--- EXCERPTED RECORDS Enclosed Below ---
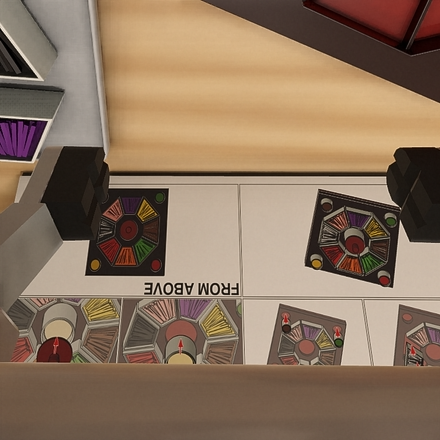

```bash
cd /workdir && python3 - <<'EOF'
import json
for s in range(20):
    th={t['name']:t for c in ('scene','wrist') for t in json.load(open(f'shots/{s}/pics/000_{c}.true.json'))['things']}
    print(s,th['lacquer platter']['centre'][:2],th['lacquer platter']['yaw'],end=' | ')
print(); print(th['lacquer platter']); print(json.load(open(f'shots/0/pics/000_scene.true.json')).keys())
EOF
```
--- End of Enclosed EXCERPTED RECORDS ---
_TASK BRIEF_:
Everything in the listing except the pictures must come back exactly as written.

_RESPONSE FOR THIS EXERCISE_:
```bash
cd /workdir && python3 - <<'EOF'
import json
for s in range(20):
    th={t['name']:t for c in ('scene','wrist') for t in json.load(open(f'shots/{s}/pics/000_{c}.true.json'))['things']}
    print(s,th['lacquer platter']['centre'][:2],th['lacquer platter']['yaw'],end=' | ')
print(); print(th['lacquer platter']); print(json.load(open(f'shots/0/pics/000_scene.true.json')).keys())
EOF
```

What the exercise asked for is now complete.